Up to date as of January 14, 2010

From LoveToKnow 1911

WEIMAR, a city of Germany, the capital of the grand-duchy of Saxe-Weimar-Eisenach. It is situated in a fertile valley on the Ilm, a small tributary of the Saale, 50 m. S.W. of Leipzig and 141 m. S.W. of Berlin, on the main line of railway to Bebra and Frankfort-on-Main, and at the junction of three lines to Jena, Gera and Berka and Rastenberg. Pop. (1885) 21,565, (1905) 31,121. Weimar owes its importance not to any industrial development, which the grand-dukes discourage within the limits of their Residenz, but to its intimate association with the classical period of German literature, which earned for it the title of the "poets' city" and "the German Athens." The golden age of Weimar, covered by the reign of Charles Augustus from 1775 to 1828, 'has left an indelible impress on the character of the town.
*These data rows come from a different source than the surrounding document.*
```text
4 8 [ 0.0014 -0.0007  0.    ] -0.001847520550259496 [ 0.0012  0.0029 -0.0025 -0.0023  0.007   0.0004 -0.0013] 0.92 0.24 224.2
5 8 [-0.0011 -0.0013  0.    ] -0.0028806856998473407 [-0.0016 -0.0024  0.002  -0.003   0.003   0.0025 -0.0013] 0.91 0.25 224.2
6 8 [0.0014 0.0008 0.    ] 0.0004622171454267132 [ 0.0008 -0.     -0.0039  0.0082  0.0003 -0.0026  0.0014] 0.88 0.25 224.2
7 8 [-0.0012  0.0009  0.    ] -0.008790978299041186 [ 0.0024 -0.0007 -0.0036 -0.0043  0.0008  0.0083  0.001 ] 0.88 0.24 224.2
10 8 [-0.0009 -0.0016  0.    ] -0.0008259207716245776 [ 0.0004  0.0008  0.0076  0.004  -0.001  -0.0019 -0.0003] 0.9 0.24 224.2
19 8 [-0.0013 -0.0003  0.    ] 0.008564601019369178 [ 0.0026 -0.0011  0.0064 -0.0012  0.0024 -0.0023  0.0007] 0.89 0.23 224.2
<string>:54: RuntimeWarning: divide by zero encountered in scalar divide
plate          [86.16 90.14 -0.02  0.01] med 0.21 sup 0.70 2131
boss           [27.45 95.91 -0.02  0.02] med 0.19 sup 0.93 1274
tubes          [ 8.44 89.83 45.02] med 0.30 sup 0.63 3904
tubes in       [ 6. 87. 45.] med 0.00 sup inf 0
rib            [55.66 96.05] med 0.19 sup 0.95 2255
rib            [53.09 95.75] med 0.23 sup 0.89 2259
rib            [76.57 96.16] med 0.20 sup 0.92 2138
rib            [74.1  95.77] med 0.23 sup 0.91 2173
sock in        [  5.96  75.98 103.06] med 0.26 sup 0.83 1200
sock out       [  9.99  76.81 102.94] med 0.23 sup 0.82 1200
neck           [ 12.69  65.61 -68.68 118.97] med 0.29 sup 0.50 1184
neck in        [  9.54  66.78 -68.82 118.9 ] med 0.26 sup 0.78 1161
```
In spite of its classical associations and of modern improvements, Weimar still retains much of its medieval character. The walls survive, indeed, only in isolated fragments, but the narrow winding streets of the older part of the town, and the market-place surrounded by houses with high-pitched gables and roofs are very picturesque. Of the churches the Stadtkirche (parish church), of which Herder became pastor in 1776, is a Gothic building dating from about 1400, but much altered in detail under "classical" influences. It contains the tombs of the princes of the house of Saxe-Weimar, including those of the elector John Frederick the Magnanimous and his wife, and of Duke Bernhard of Weimar, a hero of the Thirty Years' War. The altar-piece is a triptych, the centre-piece representing the Crucifixion; beside the cross Luther is represented, with the open Bible in his hand, while the blood from the pierced side of the Saviour pours on to his head. The picture is regarded as the masterpiece of Lucas Cranach, who lived for a time at Weimar, in the Briick'sches Haus on the market-place. In front of the church is a statue of Herder, whose house still serves as the parsonage. The other church, the Jakobs- or Hofkirche (court church) is also ancient; its disused churchyard contains the graves of Lucas Cranach and Musaeus. The most important building in Weimar is the palace, a huge structure forming three sides of a quadrangle, erected (1789-1803) under the superintendence of Goethe, on the site of one burned down in 1774. A remnant of the old palace, with a tower, survives. The interior is very fine, and in one of the wings is a series of rooms dedicated to the poets Goethe, Schiller, Herder and Wieland, with appropriate mural paintings. Of more interest, however, is the house in which Goethe himself lived from 1782 to 1832. It was built by the duke as a surprise present for the poet on his return from his Italian tour, and was regarded at the time as a palace of art and luxury. It has therefore a double interest, as the home of the poet, and as a complete example of a German nobleman's house at the beginning of the 19th century, the furniture and fittings (in Goethe's study and bedroom down to the smallest details) remaining as they were when the poet died. 1


1 To be strictly accurate, they thus remained until the death of Goethe's last descendant in 1884. The house, which had been left to the grand-duke for the nation, was then found to be so structurally rotten that the interior had to be largely reconstructed. Everything was, however, replaced in the exact position it had previously occupied.


The house is built round a quadrangle, in which is the coach-house with Goethe's coach, and has a beautiful, old-fashioned garden. The interior, apart from the scientific and art collections made by Goethe, is mainly remarkable for the extreme simplicity of its furnishing. The Goethe-Schiller Museum, as it is now called, stands isolated, the adjoining houses having been pulled down to avoid risk of fire.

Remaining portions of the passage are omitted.